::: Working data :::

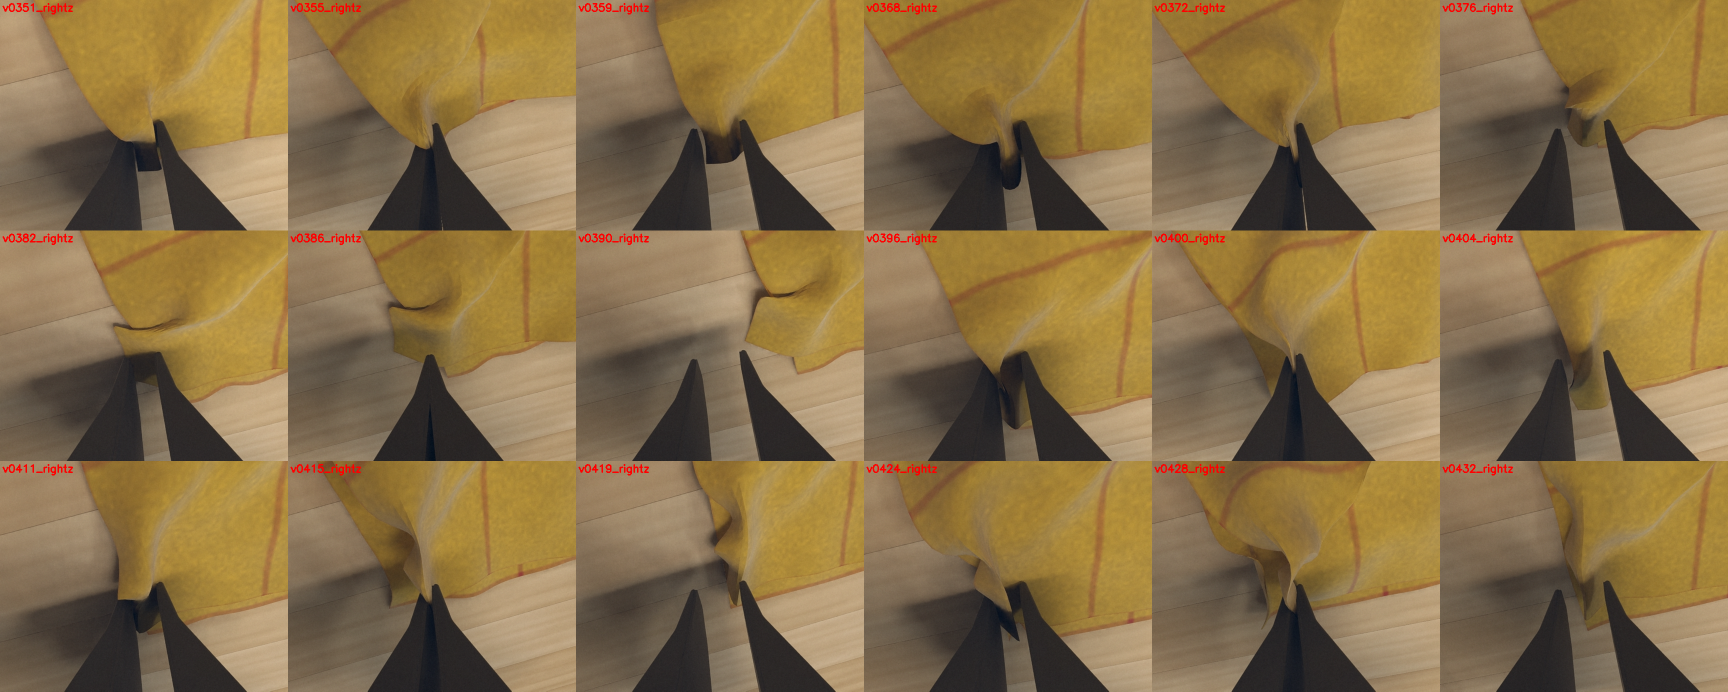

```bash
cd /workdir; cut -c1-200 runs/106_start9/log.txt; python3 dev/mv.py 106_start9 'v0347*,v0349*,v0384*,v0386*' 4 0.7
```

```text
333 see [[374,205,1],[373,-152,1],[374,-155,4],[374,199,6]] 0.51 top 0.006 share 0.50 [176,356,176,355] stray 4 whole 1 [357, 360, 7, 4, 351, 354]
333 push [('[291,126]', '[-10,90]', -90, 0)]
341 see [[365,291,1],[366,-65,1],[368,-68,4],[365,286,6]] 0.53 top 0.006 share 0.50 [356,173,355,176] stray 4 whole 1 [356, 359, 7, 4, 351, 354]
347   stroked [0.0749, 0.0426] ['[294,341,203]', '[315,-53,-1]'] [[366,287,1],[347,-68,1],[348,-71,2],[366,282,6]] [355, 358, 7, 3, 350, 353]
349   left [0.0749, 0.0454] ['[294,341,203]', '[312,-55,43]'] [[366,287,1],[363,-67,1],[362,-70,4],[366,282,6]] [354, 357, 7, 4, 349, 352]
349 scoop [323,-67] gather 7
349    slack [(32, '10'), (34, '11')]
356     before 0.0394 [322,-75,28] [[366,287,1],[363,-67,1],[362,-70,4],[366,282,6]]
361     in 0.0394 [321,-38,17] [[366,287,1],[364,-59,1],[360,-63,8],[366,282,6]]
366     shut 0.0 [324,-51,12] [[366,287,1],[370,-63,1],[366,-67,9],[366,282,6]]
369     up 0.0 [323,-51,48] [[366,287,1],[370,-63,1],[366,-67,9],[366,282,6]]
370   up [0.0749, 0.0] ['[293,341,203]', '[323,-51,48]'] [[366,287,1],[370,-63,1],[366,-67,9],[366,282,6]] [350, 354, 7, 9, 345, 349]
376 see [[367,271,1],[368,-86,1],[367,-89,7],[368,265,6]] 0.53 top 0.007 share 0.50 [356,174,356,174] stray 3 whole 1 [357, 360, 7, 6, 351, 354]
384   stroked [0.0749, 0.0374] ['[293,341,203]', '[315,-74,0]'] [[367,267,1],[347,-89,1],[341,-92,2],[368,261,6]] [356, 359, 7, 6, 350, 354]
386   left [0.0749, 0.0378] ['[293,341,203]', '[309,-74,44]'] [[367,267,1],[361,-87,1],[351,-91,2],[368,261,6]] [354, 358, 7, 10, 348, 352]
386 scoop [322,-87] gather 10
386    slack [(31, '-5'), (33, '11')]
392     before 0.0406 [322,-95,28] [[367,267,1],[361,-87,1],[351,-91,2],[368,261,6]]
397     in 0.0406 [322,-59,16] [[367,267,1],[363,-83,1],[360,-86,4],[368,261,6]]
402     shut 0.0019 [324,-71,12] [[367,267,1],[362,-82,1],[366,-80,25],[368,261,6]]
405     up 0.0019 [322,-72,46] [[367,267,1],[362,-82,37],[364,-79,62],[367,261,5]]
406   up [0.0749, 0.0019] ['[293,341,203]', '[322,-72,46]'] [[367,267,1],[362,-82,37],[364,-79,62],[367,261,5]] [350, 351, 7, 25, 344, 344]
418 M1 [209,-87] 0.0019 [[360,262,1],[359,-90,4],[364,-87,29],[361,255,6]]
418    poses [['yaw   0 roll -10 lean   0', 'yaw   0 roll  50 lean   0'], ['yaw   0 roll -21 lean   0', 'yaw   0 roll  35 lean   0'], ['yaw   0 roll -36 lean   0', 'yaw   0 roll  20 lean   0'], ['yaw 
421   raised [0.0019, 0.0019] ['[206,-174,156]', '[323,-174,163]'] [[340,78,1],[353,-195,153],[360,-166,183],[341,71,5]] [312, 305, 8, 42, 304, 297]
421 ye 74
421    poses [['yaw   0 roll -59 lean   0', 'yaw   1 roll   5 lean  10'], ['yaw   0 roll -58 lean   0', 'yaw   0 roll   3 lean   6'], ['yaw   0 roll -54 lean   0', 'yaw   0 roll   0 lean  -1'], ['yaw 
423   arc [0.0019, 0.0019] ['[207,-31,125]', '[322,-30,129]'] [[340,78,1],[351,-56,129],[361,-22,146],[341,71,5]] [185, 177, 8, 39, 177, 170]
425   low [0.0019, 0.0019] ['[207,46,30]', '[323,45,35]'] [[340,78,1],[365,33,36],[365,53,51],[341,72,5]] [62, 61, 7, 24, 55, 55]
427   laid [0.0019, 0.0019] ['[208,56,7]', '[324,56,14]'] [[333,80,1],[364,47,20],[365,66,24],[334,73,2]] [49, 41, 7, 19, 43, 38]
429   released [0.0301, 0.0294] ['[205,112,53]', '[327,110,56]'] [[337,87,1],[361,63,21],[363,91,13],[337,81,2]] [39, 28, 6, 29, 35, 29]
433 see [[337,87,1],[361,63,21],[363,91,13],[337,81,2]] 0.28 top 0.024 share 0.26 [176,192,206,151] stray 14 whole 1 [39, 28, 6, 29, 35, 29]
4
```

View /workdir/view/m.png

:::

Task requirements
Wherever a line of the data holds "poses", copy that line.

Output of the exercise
418    poses [['yaw   0 roll -10 lean   0', 'yaw   0 roll  50 lean   0'], ['yaw   0 roll -21 lean   0', 'yaw   0 roll  35 lean   0'], ['yaw   0 roll -36 lean   0', 'yaw   0 roll  20 lean   0'], ['yaw 
421    poses [['yaw   0 roll -59 lean   0', 'yaw   1 roll   5 lean  10'], ['yaw   0 roll -58 lean   0', 'yaw   0 roll   3 lean   6'], ['yaw   0 roll -54 lean   0', 'yaw   0 roll   0 lean  -1'], ['yaw 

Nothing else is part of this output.